O ministro do Supremo Tribunal Federal (STF) Gilmar Mendes defendeu que a prerrogativa de “foro privilegiado” deve continuar mesmo após a saída do cargo em casos de crimes funcionais. O ministro apresentou seu voto no julgamento da ação que trata do entendimento sobre o alcance do foro para parlamentares. Mendes é o relator da ação.
Em seu voto, o ministro ressaltou que seu entendimento é diferente da jurisprudência do STF e por isso propõe uma revisitação do tema. Em 2018, o tribunal decidiu que o foro só valeria para crimes cometidos no cargo e em razão dele.
A posição do ministro é que o foro só pode ser afastado em casos de crimes cometidos antes da investidura no cargo ou que não possuam relação com o exercício da função. “Quanto aos crimes funcionais, a prerrogativa de foro deve subsistir mesmo após o encerramento das funções”.
Segundo Mendes, seu entendimento não muda a essência da jurisprudência do STF, mas “avança” para manter o foro privilegiado após o fim das funções por qualquer causa, como renúncia, cassação ou não reeleição. “Em termos práticos, a aprovação da proposta estabilizaria o foro nos Tribunais quando estiverem presentes os requisitos da contemporaneidade e da pertinência temática”, disse no voto.
O ministro propôs a fixação da tese de que “a prerrogativa de foro para julgamento de crimes praticados no cargo e em razão das funções subsiste mesmo após o afastamento do cargo, ainda que o inquérito ou a ação penal sejam iniciados depois de cessado seu exercício”.
O relator defendeu que esse entendimento seja aplicado imediatamente aos processos em curso come exceção de “todos os atos praticados pelo STF e pelos demais juízos com base na jurisprudência anterior”.
Na avaliação de Mendes, a decisão do STF de 2018 “desborda dos limites do texto constitucional” e resulta em uma subversão da finalidade do foro. “Basta que o parlamentar não seja reeleito ou que o agente público se aposente para que atos por ele praticados no exercício do cargo sejam julgados não pelo órgão designado pelo legislador constituinte, mas em outra instância jurisdicional”, escreveu.
A ação começou a ser julgada na madrugada desta sexta-feira (29) no plenário virtual do STF. Nessa modalidade de julgamento, os ministros apenas depositam seus votos e não se reúnem para debater o caso. O julgamento tem previsão de acabar no dia 8 de abril, mas pode ser interrompido antes se houver pedido de vista ou destaque, que leva o julgamento para o plenário físico.

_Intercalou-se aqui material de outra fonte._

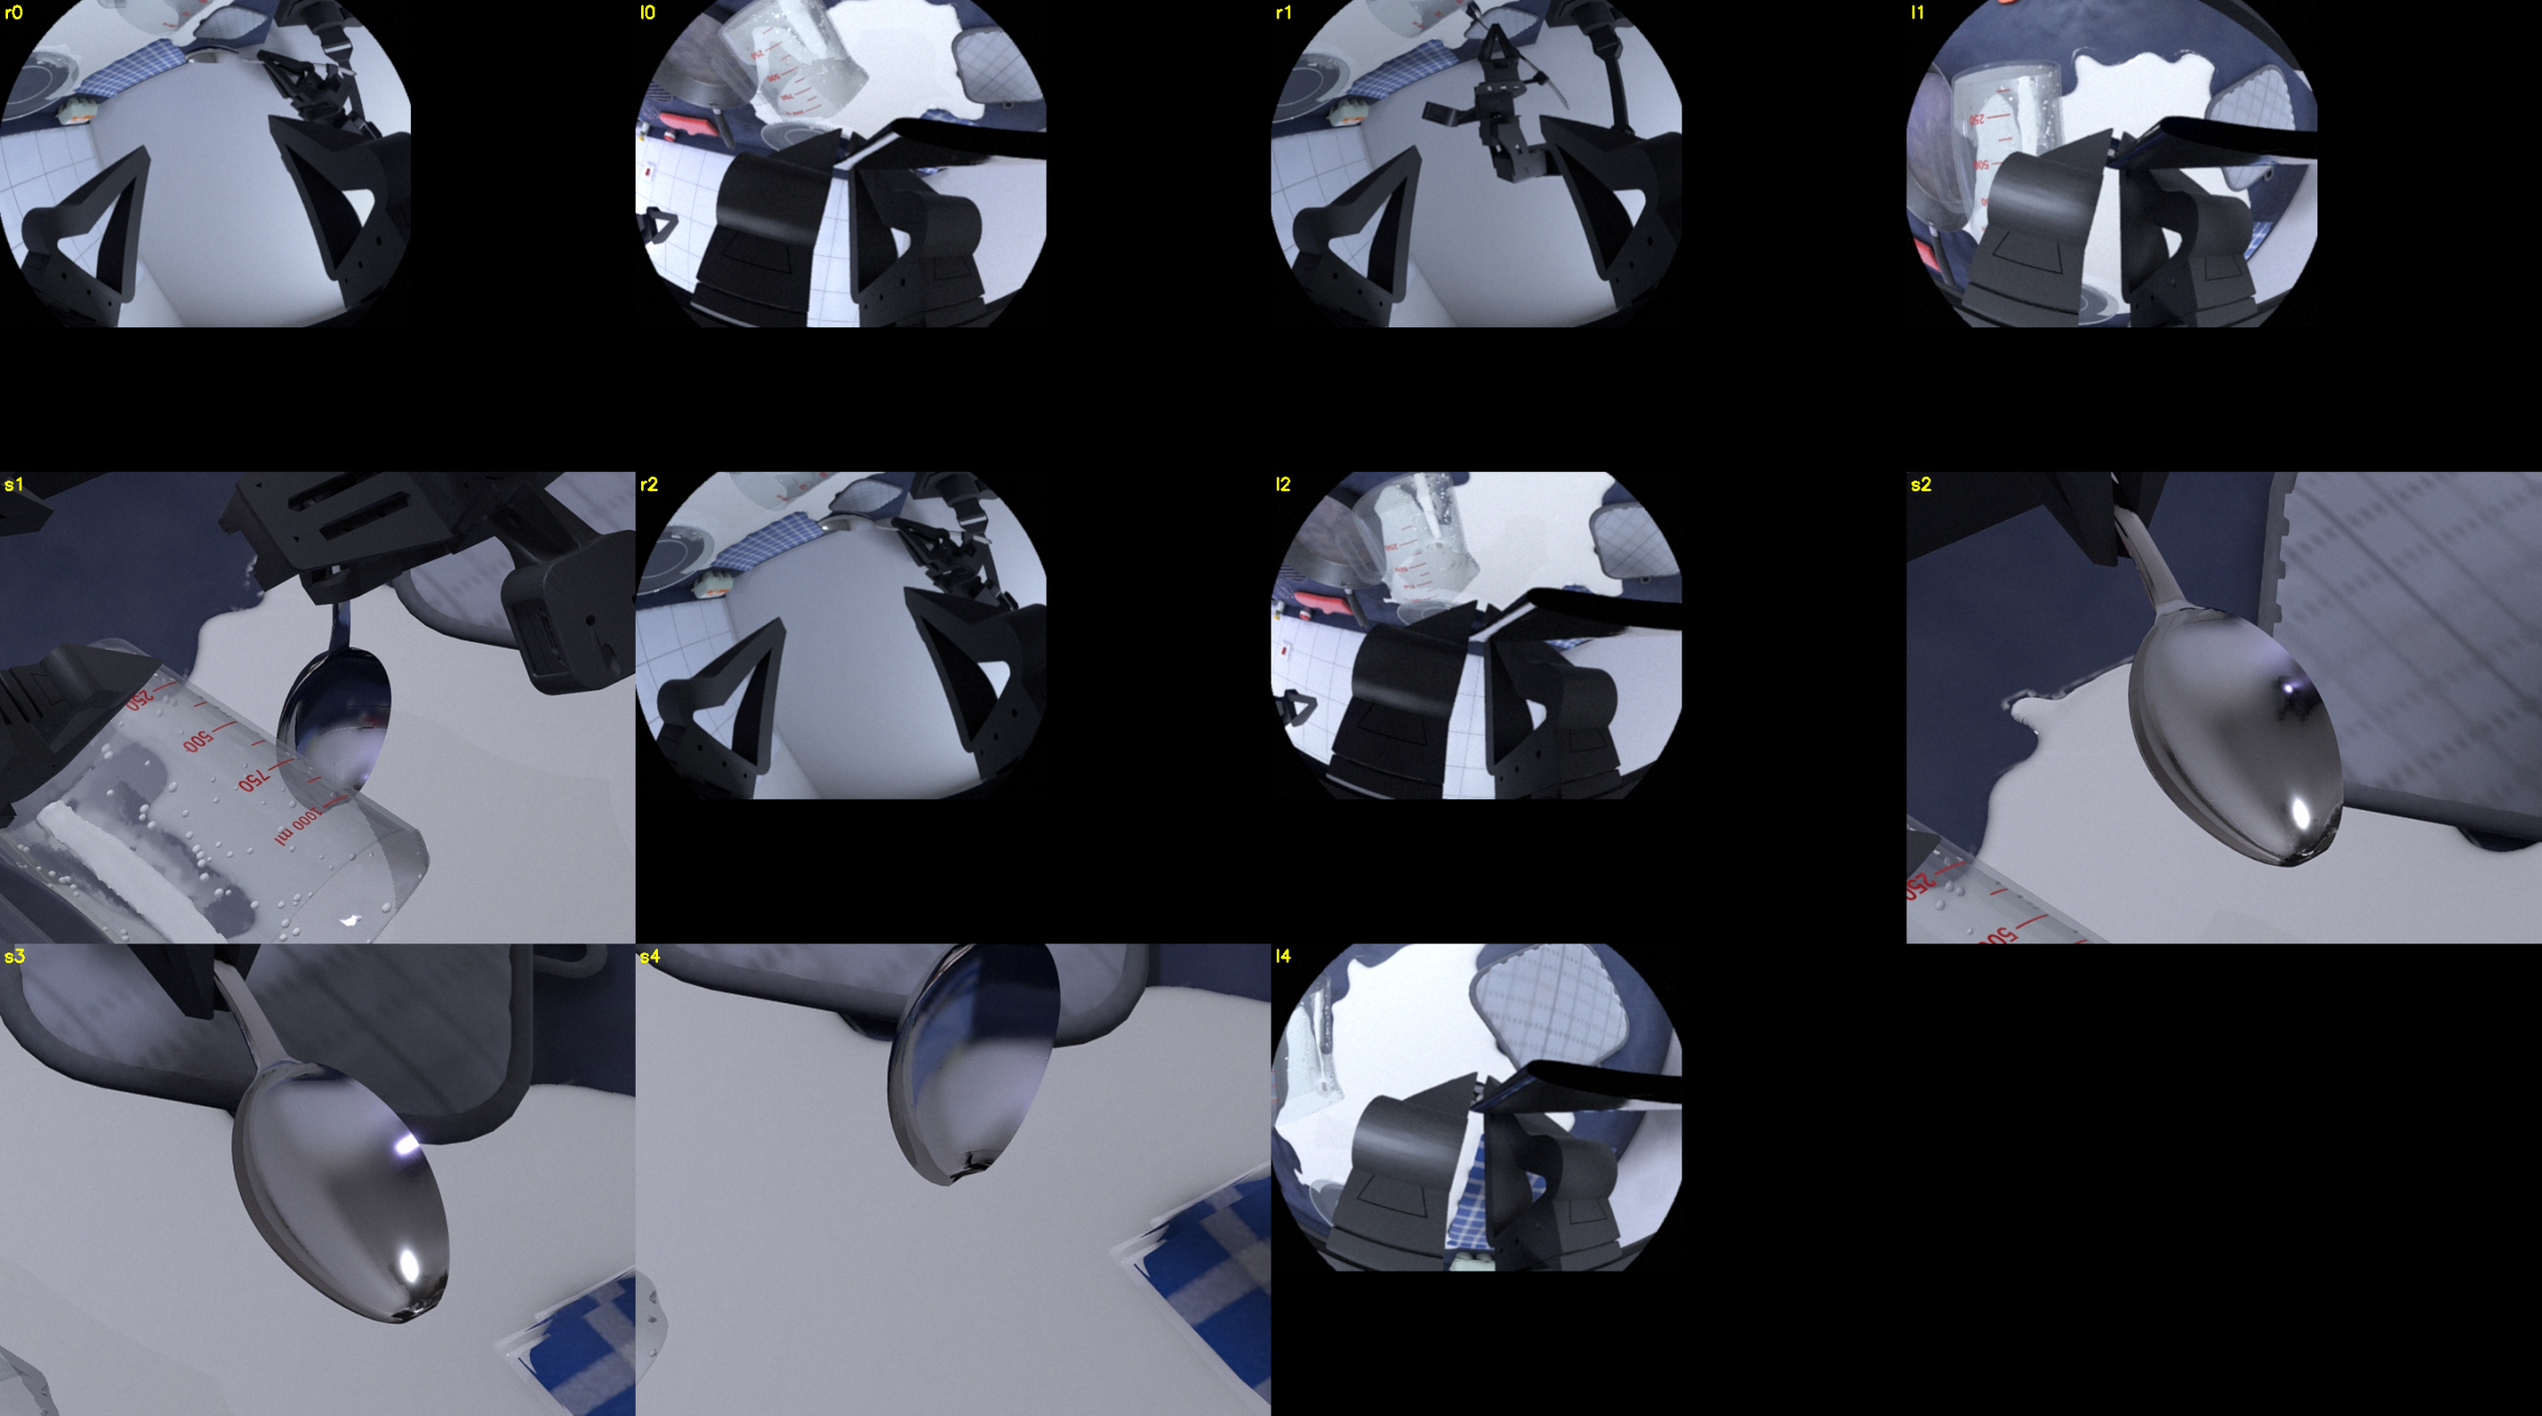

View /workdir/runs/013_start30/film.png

O ministro Gilmar Mendes ainda apontou, em seu voto, que a eficiência do Judiciário deve ser fomentada por alterações estruturais que tragam mais racionalidade para os processos e não pela “restrição de prerrogativas instituídas em benefício das instituições públicas”. Nesse sentido, o ministro citou mudanças recentes, como a expansão do plenário virtual e o prazo de 90 dias para devolução dos processos após pedido de vista.
“As medidas implementadas produziram resultados tangíveis, como demonstram as ações penais sobre os ataques de 8 de janeiro, cuja instrução ocorreu num bom ritmo, sem sobressaltos e com rigorosa observância do direito de defesa”.
Esse debate proposto pelo ministro Gilmar Mendes acontece no julgamento de um caso que envolve o senador Zequinha Marinho (Podemos-PA). A defesa do parlamentar pediu um habeas corpus para que a acusação de suposta prática de “rachadinha” quando ele ocupava o cargo de deputado federal seja julgada pelo STF.
Tratando do caso específico, Mendes relata que o inquérito foi aberto em 2013 sob a supervisão do STF e remetido ao Tribunal Regional Federal (TRF) da 1ª Região em 2015, após a renúncia do parlamentar. “Desde então, a denúncia foi oferecida e a ação penal tramitou por quase 4 anos no TRF da 1ª Região; por 3 anos na Seção Judiciária do Pará; e por mais 2 anos na Seção Judiciária do Distrito Federal. No total, da instauração do inquérito policial até hoje, já se passou mais de uma década, mas ainda não se concluiu a instrução processual”, disse. Mendes votou por conceder o habeas corpus.